It’s Not Easy Being Green: Part 1–A Hungry Girl in a Restaurant

Along with my usual blissed out musings about being alive on the Central Coast I’m going to start featuring some of my true grumpiness here as well. Today’s piece is the first selection in a series–It’s Not Easy Being Green. Like Kermit the Frog always says in his green musings, “If life were easy then it wouldn’t be difficult.” Precisely!

I want to be green, I try to be green, but I too frequently fail. When I read accounts of people whose trash for a full year barely fills a single mason jar, or about people who live completely off the grid or use none of the earth’s limited resources for an entire year, I am moved, impressed and then intimidated. I mean, the whole thing about being a locavore–albeit inconsistently–is about living gently on the earth. But I want to do better. I will do better. In this series you can laugh at my experiences listen to my grievances.

 

 

 

It’s Not Easy Being Green–Installment 1:
Hello Restauranteurs and Caterers—There Are Hungry Vegans Present

I Know. It’s not all about me. I get it. But still.

Sometimes I’m hungry.

Restaurants and cooks and cheese makers and regular grocery stores and even big corporate processed food giants have done amazing things for vegetarians and vegans in the last decade. I don’t even think that millennial vegans even know what vegan “cheese” used to taste like. (Sodden cardboard, that’s what it tasted like in case you’ve forgotten.) Companies like Kite Hill and Miyoko’s, and their founders Tal Ronen and Miyoko Shinner have done fabulous work. Ben and Jerry’s make a truly wonderful vegan ice cream. Even Daiya pizza makes regular very day frozen pizza accessible to vegans. Chains like the Veggie Grill and Native Foods being vegan fast food to the masses while more esoteric places like Little Pine (LA), Millennium (Oakland) and Mesa Verde and Oliver’s (Santa Barbara) offer more elegant dining. Right now, as I write this, in my tiny central coast town there are several good vegan establishments (most notably the Shine Cafe). Nearly everybody these days carries alternative milks and butter and even mayonnaise.

Life is good.

As long as you are eating in a strictly vegan location. Or cooking at home.

The regular restaurants, the ones we most often go to with your friends and loved ones, the places that cater events and holiday parties (if we ever have those again) and birthdays and weddings still largely haven’t gotten the message.

A few waiters just smirk and suggest you dine elsewhere. Mostly though servers smile and say of course they accommodate vegans. Would you like maybe a pizza crust, without cheese or sauce or maybe even toppings? They can bring you olive oil on the side. Would you like a big expensive salad? They’ll be glad to hold the goat cheese, the heritage raised pork bits, the egg dressing and everything else. Basically, for about $20.00 you can have a big bowl of lettuce. Or as those in the business call it now: spring mix. I went to one event where they served me some sort of expensive crispy noodle dish that was burned and so salty it was impossible to swallow. (It was a banquet and while everyone else dined on salmon and skirt steak for $85.00 a pieces I had burned noodles.) I’ve been fed really bad watery pasta and once a really kind and elegant (French) hostess explained that she’d learned about my eating proclivities and had thus fixed me some chicken. Someone once offered me a big plate of beets.
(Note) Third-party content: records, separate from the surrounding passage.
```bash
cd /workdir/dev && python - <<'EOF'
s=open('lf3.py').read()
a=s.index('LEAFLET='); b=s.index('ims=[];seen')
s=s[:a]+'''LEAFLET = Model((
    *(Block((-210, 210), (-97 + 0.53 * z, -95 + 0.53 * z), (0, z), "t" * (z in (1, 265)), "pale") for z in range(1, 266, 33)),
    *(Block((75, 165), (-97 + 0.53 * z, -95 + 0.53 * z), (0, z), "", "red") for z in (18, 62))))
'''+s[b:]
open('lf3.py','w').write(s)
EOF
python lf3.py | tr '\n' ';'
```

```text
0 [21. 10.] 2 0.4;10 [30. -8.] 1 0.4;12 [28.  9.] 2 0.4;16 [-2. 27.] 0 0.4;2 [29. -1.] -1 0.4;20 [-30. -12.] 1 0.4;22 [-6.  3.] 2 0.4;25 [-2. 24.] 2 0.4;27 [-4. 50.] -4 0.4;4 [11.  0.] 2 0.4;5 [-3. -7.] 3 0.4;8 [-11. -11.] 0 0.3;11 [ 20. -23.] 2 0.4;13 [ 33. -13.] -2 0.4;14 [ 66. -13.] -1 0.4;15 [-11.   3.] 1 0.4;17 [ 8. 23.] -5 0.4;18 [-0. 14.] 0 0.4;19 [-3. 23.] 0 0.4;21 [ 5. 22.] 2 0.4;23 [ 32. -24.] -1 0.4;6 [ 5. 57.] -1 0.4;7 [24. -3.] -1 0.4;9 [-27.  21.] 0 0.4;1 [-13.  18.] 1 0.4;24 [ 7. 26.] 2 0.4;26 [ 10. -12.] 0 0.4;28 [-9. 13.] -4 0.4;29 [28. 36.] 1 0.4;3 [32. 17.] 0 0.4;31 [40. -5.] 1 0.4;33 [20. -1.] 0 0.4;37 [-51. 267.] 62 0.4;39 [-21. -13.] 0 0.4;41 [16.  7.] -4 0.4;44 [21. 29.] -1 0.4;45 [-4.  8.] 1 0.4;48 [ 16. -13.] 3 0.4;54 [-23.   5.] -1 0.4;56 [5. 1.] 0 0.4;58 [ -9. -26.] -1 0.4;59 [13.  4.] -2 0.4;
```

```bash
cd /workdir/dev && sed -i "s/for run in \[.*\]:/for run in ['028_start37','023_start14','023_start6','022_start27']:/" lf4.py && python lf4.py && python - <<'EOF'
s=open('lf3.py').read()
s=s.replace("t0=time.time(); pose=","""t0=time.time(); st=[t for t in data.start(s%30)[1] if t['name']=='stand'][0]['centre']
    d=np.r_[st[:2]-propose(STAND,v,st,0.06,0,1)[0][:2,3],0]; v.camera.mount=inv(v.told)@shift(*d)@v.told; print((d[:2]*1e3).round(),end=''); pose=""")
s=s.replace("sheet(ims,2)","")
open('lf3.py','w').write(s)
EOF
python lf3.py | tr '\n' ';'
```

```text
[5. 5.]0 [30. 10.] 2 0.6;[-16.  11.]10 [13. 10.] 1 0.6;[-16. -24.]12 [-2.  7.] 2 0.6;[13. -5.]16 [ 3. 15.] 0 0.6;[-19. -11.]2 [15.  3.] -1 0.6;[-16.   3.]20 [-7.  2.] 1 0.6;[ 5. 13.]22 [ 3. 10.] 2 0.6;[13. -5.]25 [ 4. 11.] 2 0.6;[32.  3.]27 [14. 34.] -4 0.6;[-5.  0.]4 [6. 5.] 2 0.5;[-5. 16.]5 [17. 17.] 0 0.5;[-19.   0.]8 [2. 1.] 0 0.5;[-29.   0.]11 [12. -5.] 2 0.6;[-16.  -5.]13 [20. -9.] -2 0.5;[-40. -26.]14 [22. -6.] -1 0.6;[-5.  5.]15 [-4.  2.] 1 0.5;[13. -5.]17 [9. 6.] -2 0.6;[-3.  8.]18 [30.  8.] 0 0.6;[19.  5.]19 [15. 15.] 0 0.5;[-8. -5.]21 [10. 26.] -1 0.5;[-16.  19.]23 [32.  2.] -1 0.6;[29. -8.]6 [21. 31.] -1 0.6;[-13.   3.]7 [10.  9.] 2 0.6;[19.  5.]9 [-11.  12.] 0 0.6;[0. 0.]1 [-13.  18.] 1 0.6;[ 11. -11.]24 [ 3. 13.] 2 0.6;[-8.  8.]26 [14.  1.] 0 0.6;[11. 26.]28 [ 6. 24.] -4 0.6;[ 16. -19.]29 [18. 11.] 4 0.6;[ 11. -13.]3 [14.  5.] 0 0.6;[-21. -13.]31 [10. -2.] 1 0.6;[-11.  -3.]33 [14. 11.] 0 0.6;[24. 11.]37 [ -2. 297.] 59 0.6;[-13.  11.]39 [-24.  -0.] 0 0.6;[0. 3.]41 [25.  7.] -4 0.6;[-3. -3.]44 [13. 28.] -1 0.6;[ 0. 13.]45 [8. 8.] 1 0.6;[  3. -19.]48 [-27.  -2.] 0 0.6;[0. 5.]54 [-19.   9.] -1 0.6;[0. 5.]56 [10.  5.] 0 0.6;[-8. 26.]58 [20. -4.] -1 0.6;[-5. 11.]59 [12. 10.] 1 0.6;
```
In 2019 nearly 5% of the U.S.population identified as a vegetarian, with something under 3% calling themselves vegan. But 2019 was declared “The Year of the Vegan” and many statisticians put the numbers at higher levels today in 2021. 3% might not sound like very much but it means that today in the United States there are more than 10 million hungry—very hungry—vegans.

Good business practices would suggest that these 10 million people need to be able to buy real meals. And good manners would further dictate that eating out should not be so difficult.

There could easily be vegan pizzas, pastas with fresh vegetables, veggie laden salads and even the occasional slice of roasted vegetable made available to those hungry vegans accompanying their omnivore friends out on the town. Hostesses who are so attentive to various allergies, to gluten sensitivities, to starch avoidance can surely cease trying to stuff a steak down the throat of their animal loving guests. Picky children and carb hating keto counting dieters are accommodated. Why not the long famished vegan?

I know it’s tough.

But all I’m saying is that business and especially mainstream restaurants need to try a bit harder. Vegans are a small percentage of the population but so are people who totally eschew bread and they get love. Moreover whenever I’m around young people I’m struck by how many of them are vegan. So our numbers are growing.

As Kermit likes to say “If life were easy then it wouldn’t be difficult.” It sure ain’t easy being green.